Diberdayakan oleh Blogger.

Pro Kontra Pengiriman TKI Suami Isteri ke Saudi

Untuk meminimalisir permasalahan yang suka hadir di TKI PLRT di Saudi,yang saat ini masih dalam moratorium (penghentian sementara),Menakertrans,Muhaimin Iskandar, melempar ide pengiriman TKI sektor rumah tangga (PRT) dengan suaminya kemungkinan akan dibuka lagi.(sumber: finance.detik.com,12/2/2013).

***
Berbagai komentar dikemukakan berbagai kalangan warga kita,ada yang setuju juga yang tidak kalah seru dan sangat tajam tidak setuju mengomentari ide Menakertrans tersebut.Bahkan banyak komentar yang menyebutkan,apakah memang Kemenakertrans itu gak punya ide membuka lapangan kerja di dalam negeri lagi selain "menjual' babu..? Dan berbagai komentar tidak kalah pedas lagi yang lainnya.

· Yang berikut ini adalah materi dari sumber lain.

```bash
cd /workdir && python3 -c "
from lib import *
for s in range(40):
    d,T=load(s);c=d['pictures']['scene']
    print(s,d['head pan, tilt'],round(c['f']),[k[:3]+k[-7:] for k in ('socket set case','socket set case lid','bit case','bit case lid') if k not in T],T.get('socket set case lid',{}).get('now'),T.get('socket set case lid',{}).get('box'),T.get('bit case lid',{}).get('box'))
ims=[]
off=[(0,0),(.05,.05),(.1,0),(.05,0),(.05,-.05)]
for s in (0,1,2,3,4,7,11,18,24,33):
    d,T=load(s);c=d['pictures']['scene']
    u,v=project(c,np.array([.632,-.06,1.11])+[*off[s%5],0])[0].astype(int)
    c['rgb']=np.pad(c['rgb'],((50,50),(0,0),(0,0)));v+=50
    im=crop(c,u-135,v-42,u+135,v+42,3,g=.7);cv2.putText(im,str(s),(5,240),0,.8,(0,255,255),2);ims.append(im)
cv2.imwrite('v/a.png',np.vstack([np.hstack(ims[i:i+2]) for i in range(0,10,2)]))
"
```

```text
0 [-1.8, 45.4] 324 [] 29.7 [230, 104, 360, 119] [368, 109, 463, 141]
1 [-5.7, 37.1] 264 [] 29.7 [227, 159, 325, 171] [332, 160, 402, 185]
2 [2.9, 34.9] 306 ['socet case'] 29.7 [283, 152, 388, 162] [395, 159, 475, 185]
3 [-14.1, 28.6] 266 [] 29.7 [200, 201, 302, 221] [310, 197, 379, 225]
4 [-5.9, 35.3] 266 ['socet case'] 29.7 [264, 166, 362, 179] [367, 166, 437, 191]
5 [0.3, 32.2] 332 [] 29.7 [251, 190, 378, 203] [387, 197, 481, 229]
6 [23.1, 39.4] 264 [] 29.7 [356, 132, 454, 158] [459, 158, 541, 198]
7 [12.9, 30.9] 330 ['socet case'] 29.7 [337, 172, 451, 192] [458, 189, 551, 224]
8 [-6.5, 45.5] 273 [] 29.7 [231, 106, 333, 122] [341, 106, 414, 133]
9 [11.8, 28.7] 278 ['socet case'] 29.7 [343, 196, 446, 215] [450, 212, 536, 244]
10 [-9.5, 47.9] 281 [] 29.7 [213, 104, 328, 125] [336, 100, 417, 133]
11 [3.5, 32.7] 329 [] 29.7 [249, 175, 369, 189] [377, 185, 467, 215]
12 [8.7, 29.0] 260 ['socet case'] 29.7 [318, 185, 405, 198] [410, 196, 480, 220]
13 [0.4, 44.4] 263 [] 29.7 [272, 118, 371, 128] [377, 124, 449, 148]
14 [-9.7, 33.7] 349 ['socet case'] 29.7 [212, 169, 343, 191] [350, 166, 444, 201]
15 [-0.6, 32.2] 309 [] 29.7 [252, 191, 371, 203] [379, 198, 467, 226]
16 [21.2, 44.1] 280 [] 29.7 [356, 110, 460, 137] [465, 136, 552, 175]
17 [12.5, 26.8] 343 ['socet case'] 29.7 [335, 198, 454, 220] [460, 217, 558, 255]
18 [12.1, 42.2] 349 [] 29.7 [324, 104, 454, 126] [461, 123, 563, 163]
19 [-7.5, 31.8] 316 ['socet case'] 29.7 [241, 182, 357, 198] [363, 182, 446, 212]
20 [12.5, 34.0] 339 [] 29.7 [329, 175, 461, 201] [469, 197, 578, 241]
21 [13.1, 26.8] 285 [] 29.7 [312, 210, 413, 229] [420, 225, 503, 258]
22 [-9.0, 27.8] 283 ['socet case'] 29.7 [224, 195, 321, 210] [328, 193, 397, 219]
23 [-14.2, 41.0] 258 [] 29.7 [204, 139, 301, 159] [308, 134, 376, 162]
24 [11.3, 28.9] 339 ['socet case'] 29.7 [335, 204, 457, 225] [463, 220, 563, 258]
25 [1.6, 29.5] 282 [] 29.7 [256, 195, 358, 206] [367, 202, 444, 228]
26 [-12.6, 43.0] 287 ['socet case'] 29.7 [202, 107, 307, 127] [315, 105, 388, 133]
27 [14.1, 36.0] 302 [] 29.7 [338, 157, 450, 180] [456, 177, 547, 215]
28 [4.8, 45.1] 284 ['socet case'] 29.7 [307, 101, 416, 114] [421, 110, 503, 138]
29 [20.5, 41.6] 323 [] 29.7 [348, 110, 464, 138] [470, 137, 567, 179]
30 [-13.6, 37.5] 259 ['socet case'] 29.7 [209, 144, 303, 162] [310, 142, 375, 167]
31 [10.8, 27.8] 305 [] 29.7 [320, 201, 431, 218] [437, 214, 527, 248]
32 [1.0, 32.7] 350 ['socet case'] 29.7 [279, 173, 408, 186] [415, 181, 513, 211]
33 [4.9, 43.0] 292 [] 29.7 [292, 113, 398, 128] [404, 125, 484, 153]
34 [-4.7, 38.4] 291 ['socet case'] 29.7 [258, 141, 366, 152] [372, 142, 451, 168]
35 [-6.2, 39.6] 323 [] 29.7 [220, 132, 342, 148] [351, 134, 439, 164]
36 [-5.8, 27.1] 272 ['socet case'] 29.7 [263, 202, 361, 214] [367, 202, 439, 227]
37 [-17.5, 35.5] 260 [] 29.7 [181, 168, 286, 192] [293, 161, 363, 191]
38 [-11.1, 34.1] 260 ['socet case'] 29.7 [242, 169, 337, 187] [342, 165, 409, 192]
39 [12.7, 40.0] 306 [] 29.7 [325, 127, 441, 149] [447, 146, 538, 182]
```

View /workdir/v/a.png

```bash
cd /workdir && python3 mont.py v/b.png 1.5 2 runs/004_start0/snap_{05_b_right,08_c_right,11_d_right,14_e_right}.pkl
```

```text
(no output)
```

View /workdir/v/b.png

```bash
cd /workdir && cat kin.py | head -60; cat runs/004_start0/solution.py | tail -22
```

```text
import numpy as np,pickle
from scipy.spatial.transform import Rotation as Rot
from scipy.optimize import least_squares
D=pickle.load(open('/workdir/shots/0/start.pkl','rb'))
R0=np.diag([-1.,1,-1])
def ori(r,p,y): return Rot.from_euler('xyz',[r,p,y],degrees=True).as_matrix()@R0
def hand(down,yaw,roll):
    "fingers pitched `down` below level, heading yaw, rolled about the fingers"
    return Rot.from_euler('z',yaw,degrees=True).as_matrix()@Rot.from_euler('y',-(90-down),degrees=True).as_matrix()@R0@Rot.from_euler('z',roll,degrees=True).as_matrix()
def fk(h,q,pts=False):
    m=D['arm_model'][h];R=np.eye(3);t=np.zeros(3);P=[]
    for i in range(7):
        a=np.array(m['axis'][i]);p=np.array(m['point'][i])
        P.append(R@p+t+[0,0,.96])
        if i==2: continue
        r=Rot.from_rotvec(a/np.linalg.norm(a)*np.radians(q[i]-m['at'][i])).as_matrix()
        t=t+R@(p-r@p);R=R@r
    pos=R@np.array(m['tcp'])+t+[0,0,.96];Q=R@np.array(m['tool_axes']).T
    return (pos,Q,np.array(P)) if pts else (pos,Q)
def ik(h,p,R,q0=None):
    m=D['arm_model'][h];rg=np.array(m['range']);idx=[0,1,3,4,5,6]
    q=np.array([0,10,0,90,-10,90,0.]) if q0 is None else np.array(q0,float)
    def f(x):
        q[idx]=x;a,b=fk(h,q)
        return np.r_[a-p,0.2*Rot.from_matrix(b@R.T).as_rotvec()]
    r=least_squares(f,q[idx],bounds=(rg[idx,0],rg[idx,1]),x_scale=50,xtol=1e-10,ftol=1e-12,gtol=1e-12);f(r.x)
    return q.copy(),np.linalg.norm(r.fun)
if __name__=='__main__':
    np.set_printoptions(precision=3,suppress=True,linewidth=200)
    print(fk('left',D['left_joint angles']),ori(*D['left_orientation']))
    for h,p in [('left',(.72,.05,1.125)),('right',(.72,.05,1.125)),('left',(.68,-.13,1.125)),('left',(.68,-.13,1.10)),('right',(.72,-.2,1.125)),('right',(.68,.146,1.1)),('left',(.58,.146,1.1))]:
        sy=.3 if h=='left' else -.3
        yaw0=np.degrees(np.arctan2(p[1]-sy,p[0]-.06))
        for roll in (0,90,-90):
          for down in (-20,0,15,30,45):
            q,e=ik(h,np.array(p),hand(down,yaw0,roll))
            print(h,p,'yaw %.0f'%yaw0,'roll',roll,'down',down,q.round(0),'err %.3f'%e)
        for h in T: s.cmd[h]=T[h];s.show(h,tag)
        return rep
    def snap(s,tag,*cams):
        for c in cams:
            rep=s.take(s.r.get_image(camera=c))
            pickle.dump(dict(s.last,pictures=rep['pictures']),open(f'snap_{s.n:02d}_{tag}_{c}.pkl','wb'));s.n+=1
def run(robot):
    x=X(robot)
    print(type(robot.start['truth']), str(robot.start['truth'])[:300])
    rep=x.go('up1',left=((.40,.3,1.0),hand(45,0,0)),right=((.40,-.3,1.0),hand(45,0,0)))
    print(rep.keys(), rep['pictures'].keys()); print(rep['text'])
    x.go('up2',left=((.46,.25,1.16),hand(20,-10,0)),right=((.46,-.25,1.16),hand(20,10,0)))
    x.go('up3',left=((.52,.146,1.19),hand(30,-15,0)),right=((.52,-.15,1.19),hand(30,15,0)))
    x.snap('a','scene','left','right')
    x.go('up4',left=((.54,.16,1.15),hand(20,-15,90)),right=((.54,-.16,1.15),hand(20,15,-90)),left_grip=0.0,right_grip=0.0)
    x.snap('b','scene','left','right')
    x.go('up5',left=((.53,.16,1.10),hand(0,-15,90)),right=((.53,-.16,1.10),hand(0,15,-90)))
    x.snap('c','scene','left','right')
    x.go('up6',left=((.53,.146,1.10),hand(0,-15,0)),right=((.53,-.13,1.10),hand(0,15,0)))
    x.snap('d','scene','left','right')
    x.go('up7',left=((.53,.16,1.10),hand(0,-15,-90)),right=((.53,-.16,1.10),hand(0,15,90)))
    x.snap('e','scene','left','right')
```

Ya,pro kontra akan selalu ada,apalagi jika hanya melihat di komentar para netter,kaum netizen saja,pembaca di media online saja yang nota bene tentu saja dari kalangan menengah ke atas secara strata sosial maupun secara akademis.Paling tidak para komentator di media online adalah para mahasiswa atau yang punya latar belakang pendidikan yang lebih baik meskipun tidak selalu harus sarjana.Jadi kemungkinan melihat permasalahan ini cenderung mempermasalahkan tentang 'harkat martabat bangsa secara umum",(baca: Republik Indonesia hanya bisa menjual babu atau pembantu).

Dan hal ini bagi sebagian yang sudah mapan dan tidak merasakan "kesulitan fakta nyata di lapangan' ,kaum yang tidak tahu atau tidak pernah tahu bagaimana susahnya para kalangan bawah di rakyat mencari pekerjaan dan mencari uang di kampung sendiri.Akhirnya,pasti komentar miring  dan tidak setuju yang akan dilontarkan kepada ide pengiriman kembali TKI PRT suami isteri ke Saudi ini.Karena dianggap merendahkan harkat dan martabat bangsa.Kurang lebih demikian alasan terbanyak mengapa banyak komentar mengecam dan sedikit panas kepada ide Menakertrans di atas.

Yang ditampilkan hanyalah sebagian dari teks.